Einsatz als Futterpflanze
Rotklee ist ein guter Lieferant für Eiweiß, Fett und Stärke. Er ist daher ein hochwertiges Futtermittel, welches durch die Tiere auch sehr gern gefressen wird. Ähnliche Pflanzen können keinen gleichwertigen Futterwert aufzeigen und verfügen auch nicht über ein solch gutes Anpassungsvermögen. Rotklee wird daher gemischt mit anderen Gräsern und Wiesenkräutern in getrockneter Form als Grünfutter für Schafe und Rinder eingesetzt.

Rotklee zur Gründüngung
Rotklee verfügt über die Eigenschaft, Stickstoff aus der Luft aufzunehmen und mit Hilfe von Knöllchenbakterien, in den Wurzeln zu binden zu können. Auch andere Nährstoffe werden durch die Wurzeln gespeichert und verbessern so das Bodenleben. Auch eine Erosion des Bodens wird verhindert. Die meisten Nährstoffe sind zur Vollblüte an den Wurzeln gebunden. Der Umbruch des Klees zur Gründüngung erfolgt daher grundsätzlich zum Herbst des zweiten Nutzungsjahres.

Rotklee als Glied der Fruchtfolge
Der Anbau verschiedener Pflanzen in zeitlicher Abfolge vermindert das Risiko von Schädlingen und Krankheiten.

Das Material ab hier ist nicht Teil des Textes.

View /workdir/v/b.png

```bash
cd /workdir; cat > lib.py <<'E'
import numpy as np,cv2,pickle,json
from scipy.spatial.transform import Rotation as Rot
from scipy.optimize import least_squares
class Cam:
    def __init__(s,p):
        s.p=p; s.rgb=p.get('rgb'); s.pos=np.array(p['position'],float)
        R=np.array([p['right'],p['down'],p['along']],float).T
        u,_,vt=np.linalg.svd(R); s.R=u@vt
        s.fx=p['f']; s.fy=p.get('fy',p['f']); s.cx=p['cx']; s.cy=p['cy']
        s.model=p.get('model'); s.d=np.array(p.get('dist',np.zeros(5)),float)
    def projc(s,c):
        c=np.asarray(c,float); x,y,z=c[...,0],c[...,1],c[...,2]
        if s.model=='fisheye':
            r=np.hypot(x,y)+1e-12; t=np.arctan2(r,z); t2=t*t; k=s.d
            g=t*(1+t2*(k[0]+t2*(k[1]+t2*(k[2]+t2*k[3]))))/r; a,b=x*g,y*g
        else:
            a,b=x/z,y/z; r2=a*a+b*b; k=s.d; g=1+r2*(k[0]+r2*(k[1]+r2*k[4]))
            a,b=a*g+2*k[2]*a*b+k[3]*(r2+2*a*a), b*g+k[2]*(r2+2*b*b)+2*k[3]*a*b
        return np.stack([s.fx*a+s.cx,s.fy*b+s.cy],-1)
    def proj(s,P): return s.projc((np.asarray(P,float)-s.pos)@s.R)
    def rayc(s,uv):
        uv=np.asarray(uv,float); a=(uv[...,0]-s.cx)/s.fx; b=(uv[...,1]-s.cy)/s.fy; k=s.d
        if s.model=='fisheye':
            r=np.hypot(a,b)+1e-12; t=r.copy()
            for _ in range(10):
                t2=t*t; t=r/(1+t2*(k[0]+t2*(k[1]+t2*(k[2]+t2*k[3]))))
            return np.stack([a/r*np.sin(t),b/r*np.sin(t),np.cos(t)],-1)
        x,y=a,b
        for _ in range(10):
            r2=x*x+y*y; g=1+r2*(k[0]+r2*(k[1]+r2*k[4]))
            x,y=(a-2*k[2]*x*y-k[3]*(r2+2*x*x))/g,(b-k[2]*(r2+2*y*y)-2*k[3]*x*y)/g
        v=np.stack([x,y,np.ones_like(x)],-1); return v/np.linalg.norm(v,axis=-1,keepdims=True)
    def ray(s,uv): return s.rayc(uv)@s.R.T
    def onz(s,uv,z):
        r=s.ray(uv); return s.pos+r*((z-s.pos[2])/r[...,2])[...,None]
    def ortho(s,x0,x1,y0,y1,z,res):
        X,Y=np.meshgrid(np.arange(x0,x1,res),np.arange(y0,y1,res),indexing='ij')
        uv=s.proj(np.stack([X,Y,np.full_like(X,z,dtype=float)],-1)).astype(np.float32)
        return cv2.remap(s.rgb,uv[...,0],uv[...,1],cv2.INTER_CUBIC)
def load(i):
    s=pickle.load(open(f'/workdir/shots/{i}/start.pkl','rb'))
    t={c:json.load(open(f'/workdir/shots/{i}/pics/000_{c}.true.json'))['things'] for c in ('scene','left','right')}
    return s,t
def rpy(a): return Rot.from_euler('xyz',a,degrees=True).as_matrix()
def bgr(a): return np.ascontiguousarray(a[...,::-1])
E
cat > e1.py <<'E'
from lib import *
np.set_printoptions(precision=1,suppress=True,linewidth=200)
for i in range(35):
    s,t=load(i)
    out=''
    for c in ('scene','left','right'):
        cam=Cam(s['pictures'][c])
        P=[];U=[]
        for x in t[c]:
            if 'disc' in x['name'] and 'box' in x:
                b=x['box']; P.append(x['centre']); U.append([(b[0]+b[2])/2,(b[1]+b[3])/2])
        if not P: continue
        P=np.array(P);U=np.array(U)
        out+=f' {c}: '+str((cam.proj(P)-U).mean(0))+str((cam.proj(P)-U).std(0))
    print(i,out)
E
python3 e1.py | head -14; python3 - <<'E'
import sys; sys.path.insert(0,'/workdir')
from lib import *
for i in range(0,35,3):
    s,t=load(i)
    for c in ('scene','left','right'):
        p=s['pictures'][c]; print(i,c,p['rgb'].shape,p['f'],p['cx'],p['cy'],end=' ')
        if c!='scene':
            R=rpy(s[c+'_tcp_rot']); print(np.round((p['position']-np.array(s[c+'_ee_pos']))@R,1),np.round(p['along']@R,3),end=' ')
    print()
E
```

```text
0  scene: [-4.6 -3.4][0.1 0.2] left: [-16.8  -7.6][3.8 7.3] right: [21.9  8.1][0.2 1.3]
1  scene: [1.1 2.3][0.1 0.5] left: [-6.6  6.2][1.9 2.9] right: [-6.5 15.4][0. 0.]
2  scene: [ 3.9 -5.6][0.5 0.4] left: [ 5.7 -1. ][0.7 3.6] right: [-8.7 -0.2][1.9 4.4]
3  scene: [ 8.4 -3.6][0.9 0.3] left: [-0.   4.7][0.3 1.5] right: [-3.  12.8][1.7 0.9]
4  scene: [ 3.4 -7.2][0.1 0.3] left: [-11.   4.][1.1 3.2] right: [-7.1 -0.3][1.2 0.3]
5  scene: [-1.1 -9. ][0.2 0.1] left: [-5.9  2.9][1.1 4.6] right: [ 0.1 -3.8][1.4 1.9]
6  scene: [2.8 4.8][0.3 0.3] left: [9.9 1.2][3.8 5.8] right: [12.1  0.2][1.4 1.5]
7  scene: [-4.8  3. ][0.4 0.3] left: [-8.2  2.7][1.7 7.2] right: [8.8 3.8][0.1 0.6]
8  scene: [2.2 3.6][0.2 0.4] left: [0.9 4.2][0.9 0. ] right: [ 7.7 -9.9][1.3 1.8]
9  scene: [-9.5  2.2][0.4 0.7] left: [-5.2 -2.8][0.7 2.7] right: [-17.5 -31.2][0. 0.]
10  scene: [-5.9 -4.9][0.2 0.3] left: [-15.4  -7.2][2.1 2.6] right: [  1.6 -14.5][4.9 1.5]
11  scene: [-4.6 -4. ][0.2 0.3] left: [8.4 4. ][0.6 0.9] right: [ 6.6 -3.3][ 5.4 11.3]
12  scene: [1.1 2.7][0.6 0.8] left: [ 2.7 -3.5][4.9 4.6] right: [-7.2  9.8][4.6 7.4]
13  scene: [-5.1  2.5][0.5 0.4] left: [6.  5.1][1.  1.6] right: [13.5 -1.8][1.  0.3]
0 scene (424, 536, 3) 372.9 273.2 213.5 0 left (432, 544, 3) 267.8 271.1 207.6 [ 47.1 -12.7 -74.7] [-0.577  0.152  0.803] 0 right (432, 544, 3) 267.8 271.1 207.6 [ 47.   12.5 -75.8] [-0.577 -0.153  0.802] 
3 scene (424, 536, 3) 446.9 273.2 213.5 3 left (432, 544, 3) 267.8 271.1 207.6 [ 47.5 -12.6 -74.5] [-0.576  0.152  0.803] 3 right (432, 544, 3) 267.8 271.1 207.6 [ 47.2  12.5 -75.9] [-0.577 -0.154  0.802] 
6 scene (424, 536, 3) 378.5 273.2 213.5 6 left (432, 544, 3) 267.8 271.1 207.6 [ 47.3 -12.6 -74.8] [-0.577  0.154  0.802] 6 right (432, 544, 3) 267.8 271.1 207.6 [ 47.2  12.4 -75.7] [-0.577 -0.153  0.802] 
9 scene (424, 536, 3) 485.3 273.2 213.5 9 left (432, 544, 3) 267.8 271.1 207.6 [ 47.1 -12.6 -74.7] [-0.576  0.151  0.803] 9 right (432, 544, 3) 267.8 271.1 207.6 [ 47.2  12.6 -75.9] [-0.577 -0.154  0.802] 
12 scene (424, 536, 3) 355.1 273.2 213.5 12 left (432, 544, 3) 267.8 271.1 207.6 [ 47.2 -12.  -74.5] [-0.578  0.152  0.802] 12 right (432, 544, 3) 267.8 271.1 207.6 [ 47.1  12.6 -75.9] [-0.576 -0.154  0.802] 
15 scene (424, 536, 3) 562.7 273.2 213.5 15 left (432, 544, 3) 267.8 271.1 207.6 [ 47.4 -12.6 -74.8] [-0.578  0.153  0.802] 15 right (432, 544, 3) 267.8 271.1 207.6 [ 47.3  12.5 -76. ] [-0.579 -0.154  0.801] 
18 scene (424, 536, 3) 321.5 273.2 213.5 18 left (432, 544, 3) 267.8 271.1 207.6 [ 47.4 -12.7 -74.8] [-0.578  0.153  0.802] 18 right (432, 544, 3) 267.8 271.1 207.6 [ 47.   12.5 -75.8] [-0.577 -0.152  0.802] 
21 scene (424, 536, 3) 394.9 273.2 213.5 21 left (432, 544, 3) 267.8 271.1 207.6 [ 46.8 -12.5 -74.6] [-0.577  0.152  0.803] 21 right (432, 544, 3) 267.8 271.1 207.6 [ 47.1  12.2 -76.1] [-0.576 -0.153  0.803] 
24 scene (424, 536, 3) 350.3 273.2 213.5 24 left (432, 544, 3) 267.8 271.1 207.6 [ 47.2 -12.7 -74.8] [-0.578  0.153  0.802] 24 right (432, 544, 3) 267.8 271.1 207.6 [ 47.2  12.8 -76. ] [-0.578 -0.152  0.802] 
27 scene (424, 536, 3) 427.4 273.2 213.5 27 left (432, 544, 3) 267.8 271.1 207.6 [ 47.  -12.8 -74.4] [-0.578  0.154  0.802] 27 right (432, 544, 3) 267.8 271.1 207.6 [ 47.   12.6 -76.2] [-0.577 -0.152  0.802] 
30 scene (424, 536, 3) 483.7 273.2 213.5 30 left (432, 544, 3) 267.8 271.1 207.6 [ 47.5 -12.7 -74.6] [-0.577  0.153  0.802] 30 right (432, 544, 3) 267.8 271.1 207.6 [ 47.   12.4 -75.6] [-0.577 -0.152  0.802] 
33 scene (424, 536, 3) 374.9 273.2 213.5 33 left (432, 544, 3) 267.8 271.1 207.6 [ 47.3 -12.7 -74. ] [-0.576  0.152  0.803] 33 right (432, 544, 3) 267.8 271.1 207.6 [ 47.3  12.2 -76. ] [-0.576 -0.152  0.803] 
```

Im Vergleich zu einer Monokultur wird der Boden bei verschiedenen Fruchtfolgen nicht so stark ausgelaugt. Da Rotklee in der Lage ist, Nährstoffe im Boden zu binden, wird er bereits seit dem achtzehnten Jahrhundert erfolgreich als Glied in der Fruchtfolge eingesetzt.